Every bill creates winners and losers. Here's who stands to gain and who bears the cost.

Who Benefits

  • U.S. garment importers that rely on HTS classifications for duty calculations and product coding
  • Apparel manufacturers exporting to the United States who are sensitive to tariff classifications
  • Customs brokers and import-compliance teams responsible for tariff determinations
  • Distributors and retailers planning pricing and margins around tariff schedules
  • Policy analysts and trade lawyers monitoring tariff schedule definitions

Who Bears the Cost

  • Importers and retailers may incur reclassification costs and compliance updates
  • Small apparel businesses with limited compliance resources face implementation burdens
  • Customs brokers may need to adjust workflows and advisory services
  • Manufacturers could encounter shifts in demand if classifications change product positioning
  • Enforcement agencies may experience brief compliance ambiguities during transition

Key Issues

The Core Tension

The core tension is whether striking the second sentence of US Note 2 to HTS Chapter 62 will meaningfully alter garment water-resistance classifications in a way that improves clarity and predictability, or instead creates ambiguity and misclassification risk due to reliance on a single note’s interpretation without accompanying criteria or transition guidance.

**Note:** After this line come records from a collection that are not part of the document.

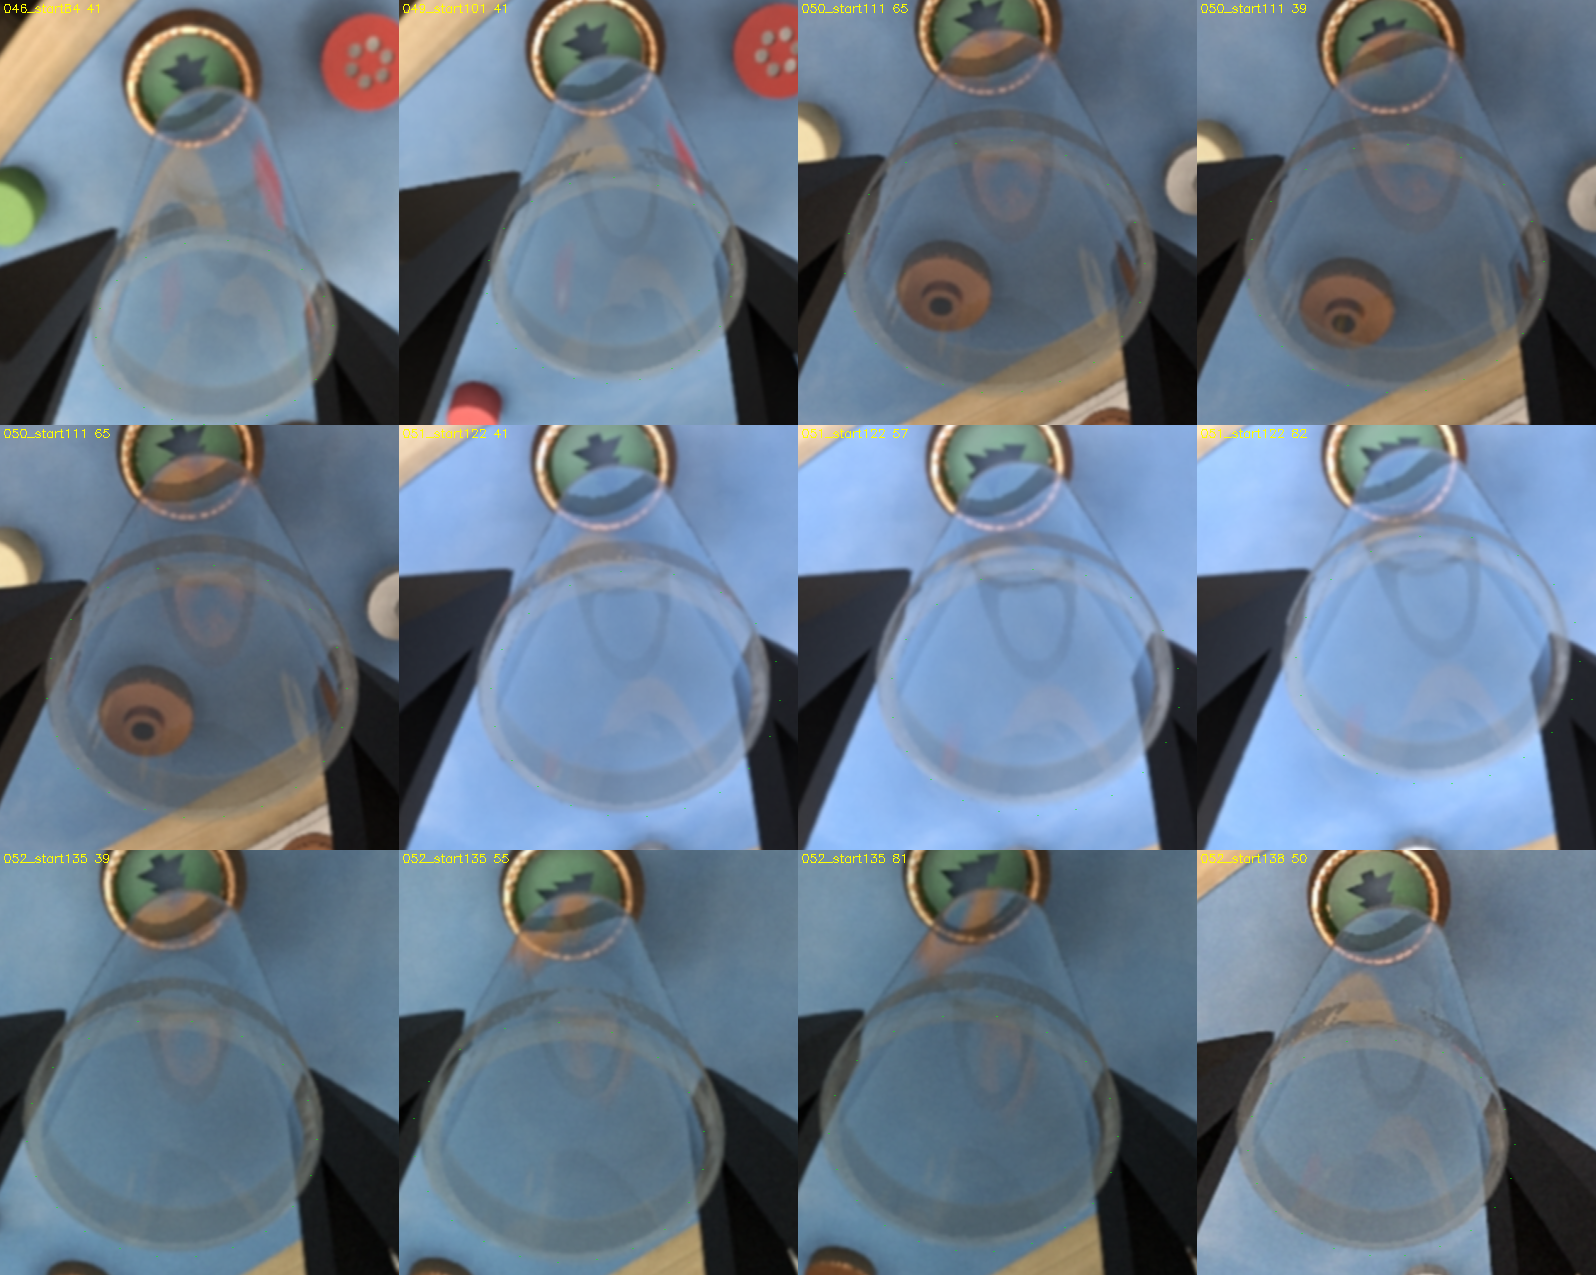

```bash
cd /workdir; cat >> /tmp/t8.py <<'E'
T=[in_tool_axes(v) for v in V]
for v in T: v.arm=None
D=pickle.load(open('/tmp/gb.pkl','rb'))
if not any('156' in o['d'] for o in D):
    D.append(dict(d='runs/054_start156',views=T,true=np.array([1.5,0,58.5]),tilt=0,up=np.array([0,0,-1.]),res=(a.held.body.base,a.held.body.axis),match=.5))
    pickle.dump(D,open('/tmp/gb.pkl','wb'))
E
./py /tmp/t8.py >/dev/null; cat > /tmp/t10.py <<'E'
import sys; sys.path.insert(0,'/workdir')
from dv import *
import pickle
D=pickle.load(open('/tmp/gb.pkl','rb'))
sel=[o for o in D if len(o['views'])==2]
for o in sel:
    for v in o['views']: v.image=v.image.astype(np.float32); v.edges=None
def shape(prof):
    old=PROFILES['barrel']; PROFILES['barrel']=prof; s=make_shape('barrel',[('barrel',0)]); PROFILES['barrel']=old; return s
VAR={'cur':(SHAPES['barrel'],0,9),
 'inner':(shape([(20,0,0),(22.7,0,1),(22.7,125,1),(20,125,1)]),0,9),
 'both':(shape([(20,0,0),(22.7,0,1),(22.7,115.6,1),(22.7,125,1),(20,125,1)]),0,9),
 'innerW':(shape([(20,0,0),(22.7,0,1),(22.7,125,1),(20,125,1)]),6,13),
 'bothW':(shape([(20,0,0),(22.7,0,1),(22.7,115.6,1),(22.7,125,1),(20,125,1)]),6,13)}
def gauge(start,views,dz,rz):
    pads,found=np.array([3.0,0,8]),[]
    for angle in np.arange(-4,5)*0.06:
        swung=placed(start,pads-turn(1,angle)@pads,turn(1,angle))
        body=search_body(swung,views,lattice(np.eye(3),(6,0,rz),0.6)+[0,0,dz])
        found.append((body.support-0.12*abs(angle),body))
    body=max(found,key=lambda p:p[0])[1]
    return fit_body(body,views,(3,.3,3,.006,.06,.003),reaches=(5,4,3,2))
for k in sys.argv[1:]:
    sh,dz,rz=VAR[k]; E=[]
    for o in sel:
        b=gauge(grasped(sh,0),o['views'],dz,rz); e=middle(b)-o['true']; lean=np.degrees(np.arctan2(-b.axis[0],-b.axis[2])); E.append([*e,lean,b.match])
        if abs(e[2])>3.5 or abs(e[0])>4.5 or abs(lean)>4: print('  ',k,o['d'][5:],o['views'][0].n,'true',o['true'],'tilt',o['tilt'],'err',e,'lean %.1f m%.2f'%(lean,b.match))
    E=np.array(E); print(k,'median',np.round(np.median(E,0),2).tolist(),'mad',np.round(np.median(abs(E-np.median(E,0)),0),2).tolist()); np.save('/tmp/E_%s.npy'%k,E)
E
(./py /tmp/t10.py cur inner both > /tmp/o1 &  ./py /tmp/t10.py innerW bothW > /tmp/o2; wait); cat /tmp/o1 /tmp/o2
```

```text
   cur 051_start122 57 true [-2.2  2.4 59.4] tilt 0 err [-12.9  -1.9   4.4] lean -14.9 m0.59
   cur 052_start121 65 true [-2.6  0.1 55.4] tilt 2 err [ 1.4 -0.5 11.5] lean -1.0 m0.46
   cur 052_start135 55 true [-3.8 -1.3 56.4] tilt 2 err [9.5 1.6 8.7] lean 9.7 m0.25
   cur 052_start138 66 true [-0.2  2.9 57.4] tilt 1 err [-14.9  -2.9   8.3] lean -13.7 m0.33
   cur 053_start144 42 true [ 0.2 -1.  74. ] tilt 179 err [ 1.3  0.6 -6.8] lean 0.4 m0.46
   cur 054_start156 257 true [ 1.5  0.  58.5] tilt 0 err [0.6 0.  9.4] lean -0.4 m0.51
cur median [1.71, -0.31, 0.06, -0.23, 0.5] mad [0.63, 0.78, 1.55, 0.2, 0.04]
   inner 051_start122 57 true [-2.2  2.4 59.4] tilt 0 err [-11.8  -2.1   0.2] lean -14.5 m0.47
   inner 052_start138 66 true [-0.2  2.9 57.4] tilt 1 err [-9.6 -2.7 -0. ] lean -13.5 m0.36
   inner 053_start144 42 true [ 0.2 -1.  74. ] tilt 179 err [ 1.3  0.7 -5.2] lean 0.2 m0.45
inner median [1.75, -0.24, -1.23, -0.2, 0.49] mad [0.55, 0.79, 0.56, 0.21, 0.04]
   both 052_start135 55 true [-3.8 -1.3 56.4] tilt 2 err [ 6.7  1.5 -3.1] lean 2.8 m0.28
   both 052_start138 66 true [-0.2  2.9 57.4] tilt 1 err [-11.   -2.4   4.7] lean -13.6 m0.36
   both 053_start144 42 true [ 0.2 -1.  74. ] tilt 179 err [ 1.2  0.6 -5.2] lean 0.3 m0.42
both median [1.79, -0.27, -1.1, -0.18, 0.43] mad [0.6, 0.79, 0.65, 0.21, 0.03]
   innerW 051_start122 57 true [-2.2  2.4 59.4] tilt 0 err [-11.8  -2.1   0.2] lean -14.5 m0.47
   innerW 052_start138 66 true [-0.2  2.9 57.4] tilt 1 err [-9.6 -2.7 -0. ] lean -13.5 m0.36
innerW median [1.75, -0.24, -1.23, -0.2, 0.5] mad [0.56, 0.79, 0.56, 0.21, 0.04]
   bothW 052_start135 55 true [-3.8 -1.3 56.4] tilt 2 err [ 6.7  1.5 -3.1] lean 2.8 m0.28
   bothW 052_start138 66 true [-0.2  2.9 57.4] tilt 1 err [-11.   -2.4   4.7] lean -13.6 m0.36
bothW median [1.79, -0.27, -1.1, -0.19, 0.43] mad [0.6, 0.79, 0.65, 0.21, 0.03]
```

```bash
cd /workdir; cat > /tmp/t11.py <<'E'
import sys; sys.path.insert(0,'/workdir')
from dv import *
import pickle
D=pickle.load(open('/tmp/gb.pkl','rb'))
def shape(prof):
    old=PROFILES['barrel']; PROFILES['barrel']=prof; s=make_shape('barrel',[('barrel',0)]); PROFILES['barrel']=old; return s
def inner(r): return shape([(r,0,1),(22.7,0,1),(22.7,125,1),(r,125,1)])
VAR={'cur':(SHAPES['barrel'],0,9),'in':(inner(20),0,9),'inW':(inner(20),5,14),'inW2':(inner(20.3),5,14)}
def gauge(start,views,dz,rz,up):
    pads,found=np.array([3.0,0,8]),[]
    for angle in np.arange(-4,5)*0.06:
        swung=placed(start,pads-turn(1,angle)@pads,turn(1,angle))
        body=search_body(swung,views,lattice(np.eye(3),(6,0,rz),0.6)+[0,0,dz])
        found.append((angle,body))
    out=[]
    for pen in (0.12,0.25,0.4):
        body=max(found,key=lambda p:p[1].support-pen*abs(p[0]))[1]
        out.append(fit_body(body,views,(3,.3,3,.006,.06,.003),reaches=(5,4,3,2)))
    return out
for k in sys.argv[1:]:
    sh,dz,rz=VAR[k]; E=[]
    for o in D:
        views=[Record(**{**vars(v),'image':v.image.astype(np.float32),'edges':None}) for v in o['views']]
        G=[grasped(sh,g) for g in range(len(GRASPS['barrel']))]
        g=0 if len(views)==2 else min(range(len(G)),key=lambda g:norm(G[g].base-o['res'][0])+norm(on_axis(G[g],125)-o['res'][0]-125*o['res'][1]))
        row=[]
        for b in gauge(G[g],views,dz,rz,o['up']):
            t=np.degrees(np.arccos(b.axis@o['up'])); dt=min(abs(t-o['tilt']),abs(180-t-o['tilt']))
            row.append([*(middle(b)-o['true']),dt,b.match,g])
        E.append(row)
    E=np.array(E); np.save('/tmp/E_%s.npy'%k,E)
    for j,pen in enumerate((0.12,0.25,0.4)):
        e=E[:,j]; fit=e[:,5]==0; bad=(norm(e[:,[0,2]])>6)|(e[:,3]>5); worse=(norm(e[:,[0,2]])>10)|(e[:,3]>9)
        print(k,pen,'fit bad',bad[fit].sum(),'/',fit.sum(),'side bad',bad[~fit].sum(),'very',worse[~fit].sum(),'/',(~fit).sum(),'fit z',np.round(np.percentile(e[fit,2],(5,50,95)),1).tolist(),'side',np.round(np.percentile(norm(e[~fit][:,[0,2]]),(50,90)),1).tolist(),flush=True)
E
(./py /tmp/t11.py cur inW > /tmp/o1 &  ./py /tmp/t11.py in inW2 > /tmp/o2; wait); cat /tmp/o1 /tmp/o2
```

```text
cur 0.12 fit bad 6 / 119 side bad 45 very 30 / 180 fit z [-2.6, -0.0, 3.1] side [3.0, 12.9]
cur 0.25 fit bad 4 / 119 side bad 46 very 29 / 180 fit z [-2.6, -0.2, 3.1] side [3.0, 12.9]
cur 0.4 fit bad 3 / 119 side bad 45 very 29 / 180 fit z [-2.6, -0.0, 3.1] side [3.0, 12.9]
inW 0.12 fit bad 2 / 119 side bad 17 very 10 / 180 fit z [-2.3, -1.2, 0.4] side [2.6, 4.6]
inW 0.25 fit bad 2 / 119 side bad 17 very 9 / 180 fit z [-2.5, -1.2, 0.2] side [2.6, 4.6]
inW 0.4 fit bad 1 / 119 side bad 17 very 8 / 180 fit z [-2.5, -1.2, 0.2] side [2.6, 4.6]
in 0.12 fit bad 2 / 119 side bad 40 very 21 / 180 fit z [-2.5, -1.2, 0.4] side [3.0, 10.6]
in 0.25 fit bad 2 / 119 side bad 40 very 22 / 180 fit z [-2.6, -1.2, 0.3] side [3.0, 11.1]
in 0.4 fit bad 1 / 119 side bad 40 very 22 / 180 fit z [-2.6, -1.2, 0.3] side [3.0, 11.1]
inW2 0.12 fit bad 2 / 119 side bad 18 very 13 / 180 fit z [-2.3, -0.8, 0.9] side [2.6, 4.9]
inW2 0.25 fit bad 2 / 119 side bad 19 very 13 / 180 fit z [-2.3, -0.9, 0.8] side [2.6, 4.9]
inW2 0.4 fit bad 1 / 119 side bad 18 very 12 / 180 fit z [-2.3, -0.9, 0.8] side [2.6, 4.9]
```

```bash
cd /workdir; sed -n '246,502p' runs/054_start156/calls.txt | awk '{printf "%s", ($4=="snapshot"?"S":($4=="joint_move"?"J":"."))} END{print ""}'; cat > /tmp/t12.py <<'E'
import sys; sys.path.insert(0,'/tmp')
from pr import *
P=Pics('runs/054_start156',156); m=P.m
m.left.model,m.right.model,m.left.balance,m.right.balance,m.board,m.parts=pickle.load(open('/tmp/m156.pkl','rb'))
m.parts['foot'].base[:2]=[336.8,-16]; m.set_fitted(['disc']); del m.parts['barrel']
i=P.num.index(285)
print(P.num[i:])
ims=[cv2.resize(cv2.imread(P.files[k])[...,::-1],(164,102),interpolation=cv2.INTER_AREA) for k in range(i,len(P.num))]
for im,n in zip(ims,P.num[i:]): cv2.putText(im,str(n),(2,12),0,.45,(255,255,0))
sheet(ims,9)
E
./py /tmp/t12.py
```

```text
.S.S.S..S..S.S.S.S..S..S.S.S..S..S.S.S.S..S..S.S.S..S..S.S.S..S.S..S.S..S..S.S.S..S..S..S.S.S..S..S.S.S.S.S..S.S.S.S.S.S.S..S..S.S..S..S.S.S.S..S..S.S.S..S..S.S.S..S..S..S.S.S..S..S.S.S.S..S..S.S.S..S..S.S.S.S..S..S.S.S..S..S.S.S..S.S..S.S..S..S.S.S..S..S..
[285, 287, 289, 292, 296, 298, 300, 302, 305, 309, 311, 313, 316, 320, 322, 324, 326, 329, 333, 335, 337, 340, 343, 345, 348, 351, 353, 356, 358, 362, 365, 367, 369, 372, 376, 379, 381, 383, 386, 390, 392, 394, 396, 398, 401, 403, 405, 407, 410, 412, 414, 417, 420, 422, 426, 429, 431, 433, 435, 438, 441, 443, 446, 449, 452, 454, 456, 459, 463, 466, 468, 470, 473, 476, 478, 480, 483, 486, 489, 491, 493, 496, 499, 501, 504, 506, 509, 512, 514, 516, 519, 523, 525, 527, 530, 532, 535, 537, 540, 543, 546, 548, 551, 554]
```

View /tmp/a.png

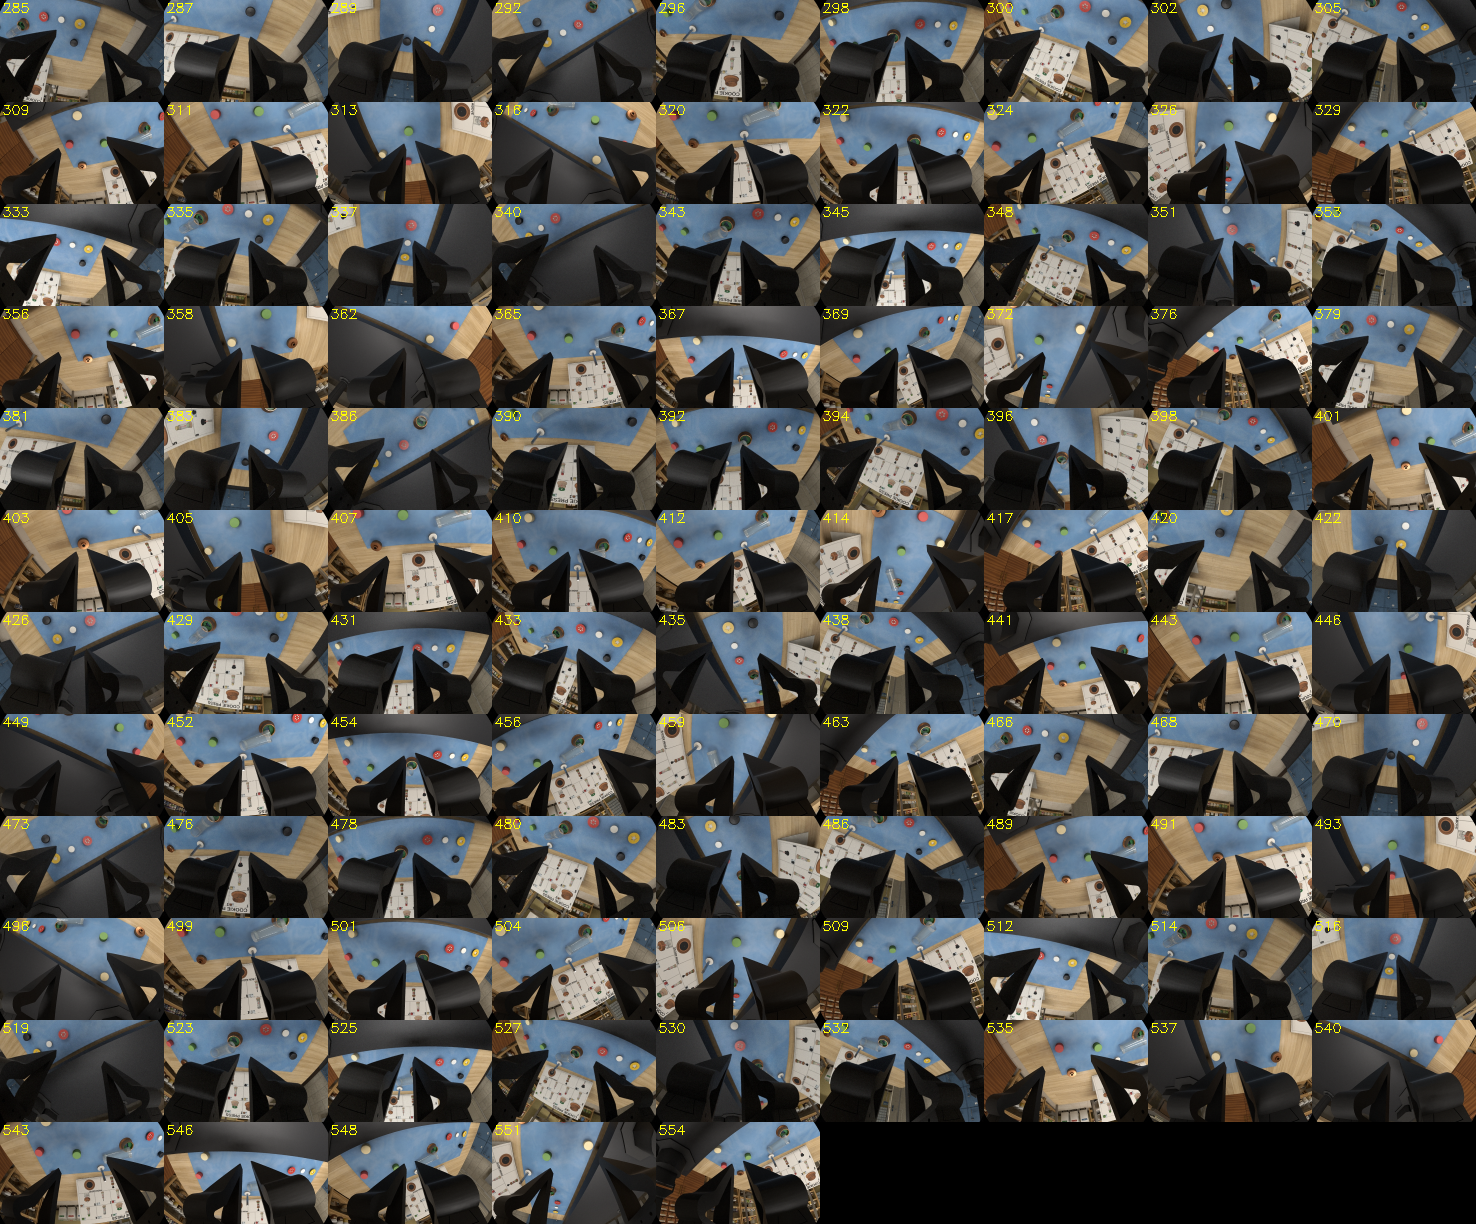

The bill’s narrow scope reduces broad regulatory risk but creates practical implementation questions. Because it relies on an internal tariff schedule note, the magnitude and direction of the effect depend on the content of the original second sentence and how its removal changes the overall standard for water resistance.

This could simplify or complicate classification, depending on how remaining language is interpreted and applied across diverse garment designs. The absence of any explicit transition plan, effective date, or new testing criteria means stakeholders will need to monitor how CBP and related agencies enforce the amended note once enacted.

A central policy tension is the careful balance between maintaining stable, predictable tariff classifications and allowing flexible interpretation when product designs evolve. Striking a note within a tariff schedule can tilt classification outcomes without changing physical product requirements, potentially altering duties, compliance costs, and supply-chain decisions.

The PFAS framing in the act’s title does not translate into environmental or product-safety standards within the text, which could provoke questions about the alignment between environmental policy goals and tariff classification rules.